Por todo eso, el énfasis de Berlín en las relaciones comerciales puede hacer pensar que sus políticas van en contra de la UE. En Bruselas, muchos creen que, como Alemania es responsable del 45% de las exportaciones de la Unión a China, preferiría tener una relación bilateral sólida con dicho país, más que una política única europea. A veces, las autoridades del país parecen creer que, como la mayoría de los Estados miembros no poseen un gran sector industrial, Alemania no puede fiarse de que la UE defienda los intereses de sus empresas en países como China. Y además, Berlín se opone en general a que la Comisión tenga más papel en las relaciones energéticas externas de la UE, porque le preocupa que pueda ignorar los intereses de las empresas de energía alemanas, muchas de las cuales operan en Rusia.

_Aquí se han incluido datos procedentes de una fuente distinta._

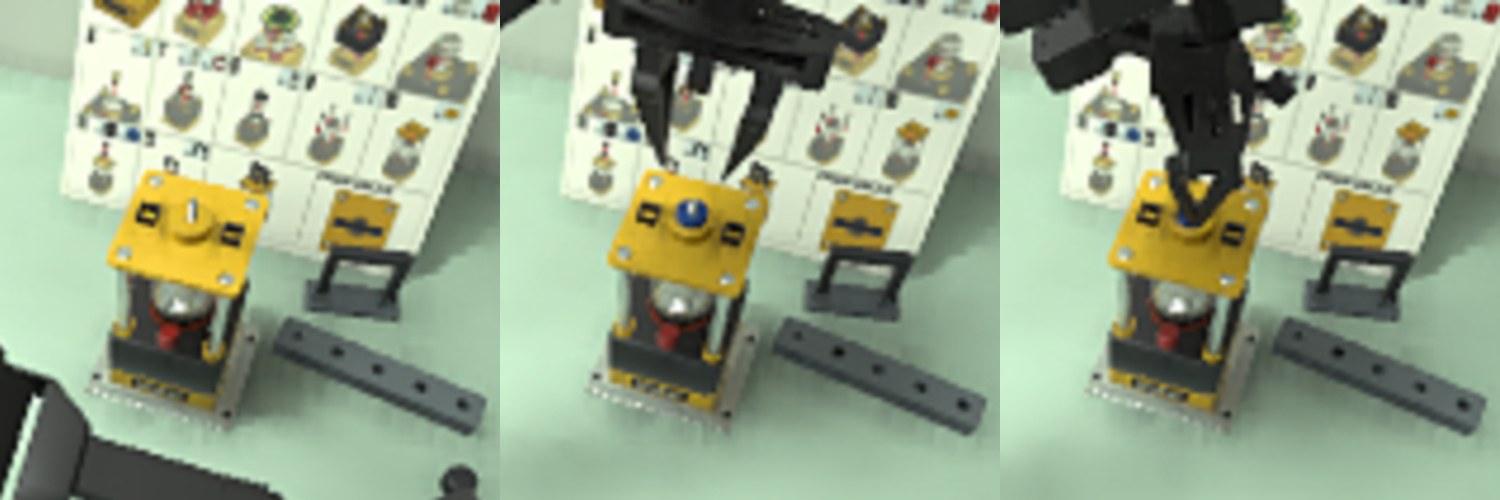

Ahora bien, ¿es peor Alemania que sus socios? Cuando David Cameron, el primer ministro británico, fue a Pekín en diciembre de 2013, proclamó con orgullo que iba a ser el abogado de China en Europa. Y no dijo nada (en público) sobre derechos humanos ni sobre las tensiones en el Mar de China Oriental; el vicepresidente de Estados Unidos, Joe Biden, también en la capital china en esas mismas fechas, sí habló de las los dos temas. ¿Es eso una prueba de que todos los dirigentes europeos se guían por intereses comerciales? No. Cameron recibió muchas críticas en el Reino Unido por su actuación en la visita a Pekín, incluso (en privado) en el Ministerio de Exteriores. La respuesta de Gran Bretaña al envenenamiento de Alexander Litvinenko, en 2006, es el ejemplo contrario. Cuando las autoridades rusas se negaron a cooperar con la investigación británica, el primer ministro Gordon Brown reaccionó con firmeza. Impuso restricciones de visado a funcionarios rusos y redujo la cooperación de los servicios de inteligencia, a pesar de las posibles amenazas contra las inmensas inversiones de BP y Shell en Rusia.

En su discurso de Múnich, pareció que Gauck quería fijar varios objetivos a largo plazo para su país. Pero poco después se produjo en la crisis de Ucrania una escalada que puso a prueba a Berlín.

Aunque Gauck no lo dijo a las claras, dejó entrever que para dirigir, Alemania necesita ser capaz de actuar, a veces en contra de sus intereses económicos inmediatos. Entonces, el país tendrá la credibilidad necesaria para granjearse el respeto de los demás Estados miembros de la UE.

En Berlín, los máximos funcionarios y los políticos son conscientes de que el país no puede dirigir a sus socios en la relación con Rusia si se sitúa en un extremo del espectro de la opinión europea sobre qué actitud mantener hacia Moscú: el extremo más blando. Las duras palabras de Merkel sobre Rusia en los últimos meses han acercado a Alemania más al centro. Sin embargo, es demasiado pronto para saber si va a haber un cambio sustancial. Las presiones para que Alemania siga siendo el amigo especial de Rusia en Europa -presiones del mundo empresarial, sectores del SPD (y algunos democristianos) y gran parte de la opinión pública- son enormes. Pero los socios del país, en Estados Unidos y en Europa, confían en que el discurso de Gauck señale el comienzo de una nueva era en su política exterior, que no se guíe tanto por los intereses comerciales, sea más favorable a las políticas comunes de la UE y esté más dispuesta a asumir una mayor responsabilidad por el bien de la seguridad europea.